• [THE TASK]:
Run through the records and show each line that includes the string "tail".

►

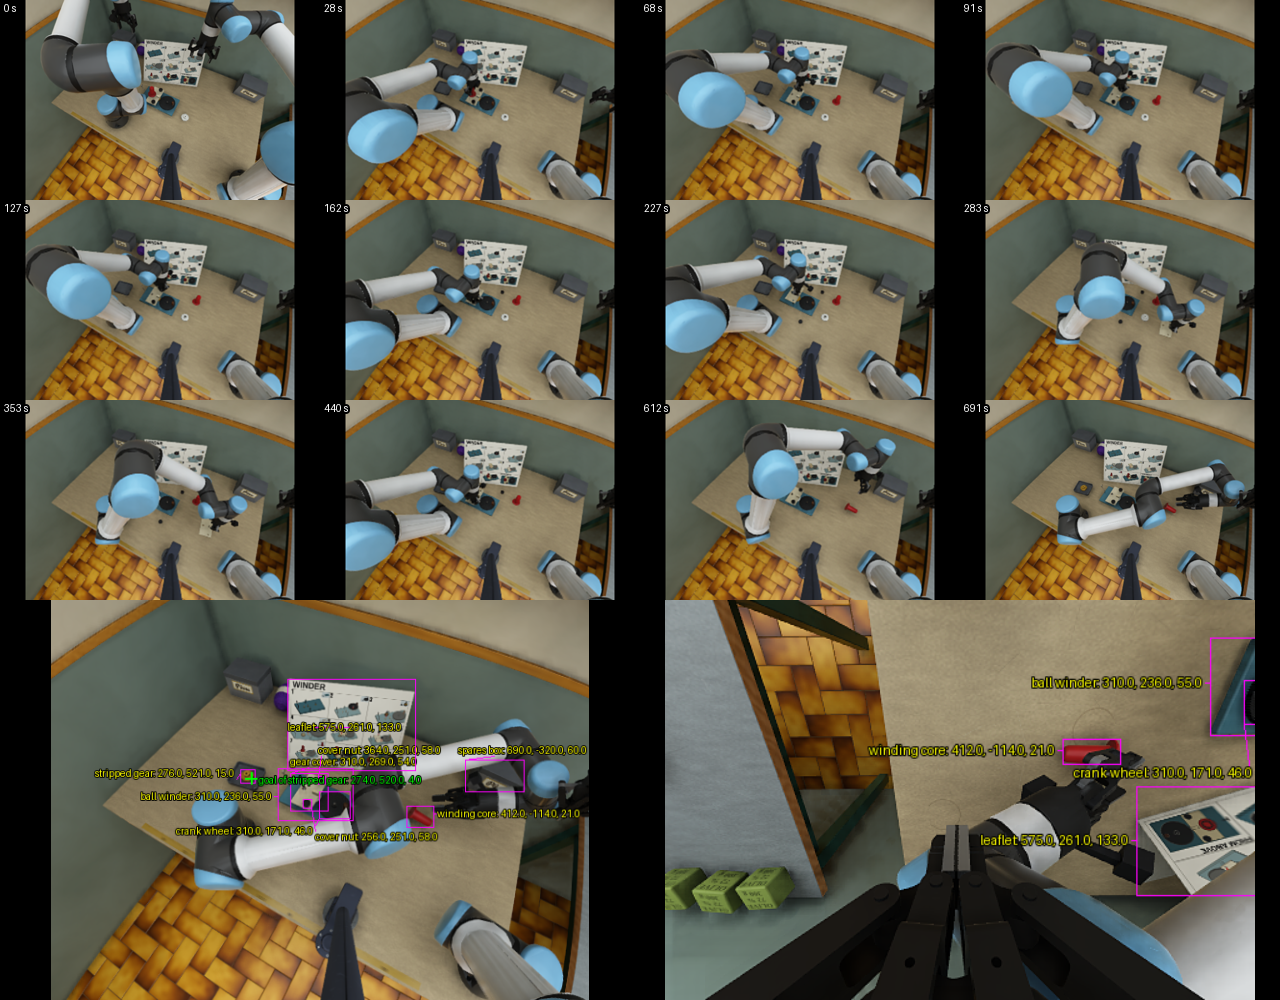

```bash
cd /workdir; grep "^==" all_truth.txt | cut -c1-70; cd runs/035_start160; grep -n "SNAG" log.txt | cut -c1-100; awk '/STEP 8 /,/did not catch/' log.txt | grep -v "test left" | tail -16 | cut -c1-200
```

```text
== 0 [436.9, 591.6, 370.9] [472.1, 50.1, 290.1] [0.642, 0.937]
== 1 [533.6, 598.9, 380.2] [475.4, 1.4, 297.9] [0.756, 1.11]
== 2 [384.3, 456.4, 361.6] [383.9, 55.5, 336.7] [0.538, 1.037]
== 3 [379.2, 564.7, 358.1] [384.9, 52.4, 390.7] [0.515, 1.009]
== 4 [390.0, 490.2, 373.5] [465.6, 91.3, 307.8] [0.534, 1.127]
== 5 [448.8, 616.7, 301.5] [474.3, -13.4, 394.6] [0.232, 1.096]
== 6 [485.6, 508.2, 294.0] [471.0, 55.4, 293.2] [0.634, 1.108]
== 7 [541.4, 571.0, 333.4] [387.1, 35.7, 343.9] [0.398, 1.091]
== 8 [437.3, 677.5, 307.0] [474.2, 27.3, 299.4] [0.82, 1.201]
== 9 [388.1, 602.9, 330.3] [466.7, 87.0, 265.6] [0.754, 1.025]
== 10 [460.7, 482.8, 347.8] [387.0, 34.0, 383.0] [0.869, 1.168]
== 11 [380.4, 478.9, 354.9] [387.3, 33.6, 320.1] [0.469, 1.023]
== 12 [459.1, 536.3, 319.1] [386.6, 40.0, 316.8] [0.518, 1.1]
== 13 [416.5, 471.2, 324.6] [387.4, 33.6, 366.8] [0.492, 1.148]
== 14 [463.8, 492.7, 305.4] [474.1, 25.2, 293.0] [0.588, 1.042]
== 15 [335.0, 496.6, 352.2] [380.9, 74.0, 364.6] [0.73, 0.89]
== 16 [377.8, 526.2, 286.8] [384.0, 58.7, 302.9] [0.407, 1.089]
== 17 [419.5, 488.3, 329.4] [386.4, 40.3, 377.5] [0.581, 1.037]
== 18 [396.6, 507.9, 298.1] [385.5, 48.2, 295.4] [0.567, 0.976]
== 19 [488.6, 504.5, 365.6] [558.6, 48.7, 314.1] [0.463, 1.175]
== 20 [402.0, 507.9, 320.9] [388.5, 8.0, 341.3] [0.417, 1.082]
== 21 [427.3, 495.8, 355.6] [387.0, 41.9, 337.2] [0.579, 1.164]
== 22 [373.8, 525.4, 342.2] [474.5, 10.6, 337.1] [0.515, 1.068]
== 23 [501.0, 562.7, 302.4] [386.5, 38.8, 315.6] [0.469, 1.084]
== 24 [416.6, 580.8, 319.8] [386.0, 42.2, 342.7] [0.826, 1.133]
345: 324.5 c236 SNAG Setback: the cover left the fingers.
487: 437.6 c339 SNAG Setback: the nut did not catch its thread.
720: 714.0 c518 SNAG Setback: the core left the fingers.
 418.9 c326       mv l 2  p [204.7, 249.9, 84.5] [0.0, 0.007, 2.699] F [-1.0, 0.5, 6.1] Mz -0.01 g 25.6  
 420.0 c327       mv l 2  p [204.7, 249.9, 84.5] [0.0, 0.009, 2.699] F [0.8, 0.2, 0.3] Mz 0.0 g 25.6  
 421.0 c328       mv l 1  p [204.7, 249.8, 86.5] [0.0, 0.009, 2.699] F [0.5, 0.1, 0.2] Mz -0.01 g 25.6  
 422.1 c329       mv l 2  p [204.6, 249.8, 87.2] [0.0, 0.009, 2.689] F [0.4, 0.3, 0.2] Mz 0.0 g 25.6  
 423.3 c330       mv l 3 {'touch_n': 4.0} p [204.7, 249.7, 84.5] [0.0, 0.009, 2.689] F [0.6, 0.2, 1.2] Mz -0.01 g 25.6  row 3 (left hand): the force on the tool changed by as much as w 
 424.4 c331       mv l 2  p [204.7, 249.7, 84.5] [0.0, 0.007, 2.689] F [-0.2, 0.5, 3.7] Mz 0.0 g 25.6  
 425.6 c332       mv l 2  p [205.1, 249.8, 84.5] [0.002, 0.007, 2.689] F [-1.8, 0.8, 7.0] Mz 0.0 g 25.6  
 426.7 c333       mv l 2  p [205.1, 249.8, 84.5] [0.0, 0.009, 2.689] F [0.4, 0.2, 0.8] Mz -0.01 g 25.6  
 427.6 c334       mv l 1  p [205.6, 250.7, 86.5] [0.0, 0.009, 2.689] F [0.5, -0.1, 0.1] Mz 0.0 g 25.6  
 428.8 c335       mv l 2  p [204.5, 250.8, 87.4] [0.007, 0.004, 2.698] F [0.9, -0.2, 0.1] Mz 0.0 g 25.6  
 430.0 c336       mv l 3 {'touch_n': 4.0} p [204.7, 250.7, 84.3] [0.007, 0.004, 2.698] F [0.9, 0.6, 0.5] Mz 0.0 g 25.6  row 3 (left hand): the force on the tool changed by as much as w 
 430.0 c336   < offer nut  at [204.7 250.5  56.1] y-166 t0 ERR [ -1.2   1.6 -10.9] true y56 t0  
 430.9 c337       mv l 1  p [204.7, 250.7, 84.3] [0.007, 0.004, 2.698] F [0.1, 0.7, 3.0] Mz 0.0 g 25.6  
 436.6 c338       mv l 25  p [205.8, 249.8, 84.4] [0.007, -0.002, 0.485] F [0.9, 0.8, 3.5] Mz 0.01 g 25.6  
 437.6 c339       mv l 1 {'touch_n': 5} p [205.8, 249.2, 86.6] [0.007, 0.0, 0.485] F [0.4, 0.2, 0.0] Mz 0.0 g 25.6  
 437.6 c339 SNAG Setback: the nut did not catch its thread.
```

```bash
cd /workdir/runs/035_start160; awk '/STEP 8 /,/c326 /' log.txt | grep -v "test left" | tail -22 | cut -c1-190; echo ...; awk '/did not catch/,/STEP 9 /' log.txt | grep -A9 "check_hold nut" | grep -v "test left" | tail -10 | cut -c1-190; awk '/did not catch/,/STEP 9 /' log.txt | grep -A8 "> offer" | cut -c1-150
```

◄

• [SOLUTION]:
cd /workdir; grep "^==" all_truth.txt | cut -c1-70; cd runs/035_start160; grep -n "SNAG" log.txt | cut -c1-100; awk '/STEP 8 /,/did not catch/' log.txt | grep -v "test left" | tail -16 | cut -c1-200
cd /workdir/runs/035_start160; awk '/STEP 8 /,/c326 /' log.txt | grep -v "test left" | tail -22 | cut -c1-190; echo ...; awk '/did not catch/,/STEP 9 /' log.txt | grep -A9 "check_hold nut" | grep -v "test left" | tail -10 | cut -c1-190; awk '/did not catch/,/STEP 9 /' log.txt | grep -A8 "> offer" | cut -c1-150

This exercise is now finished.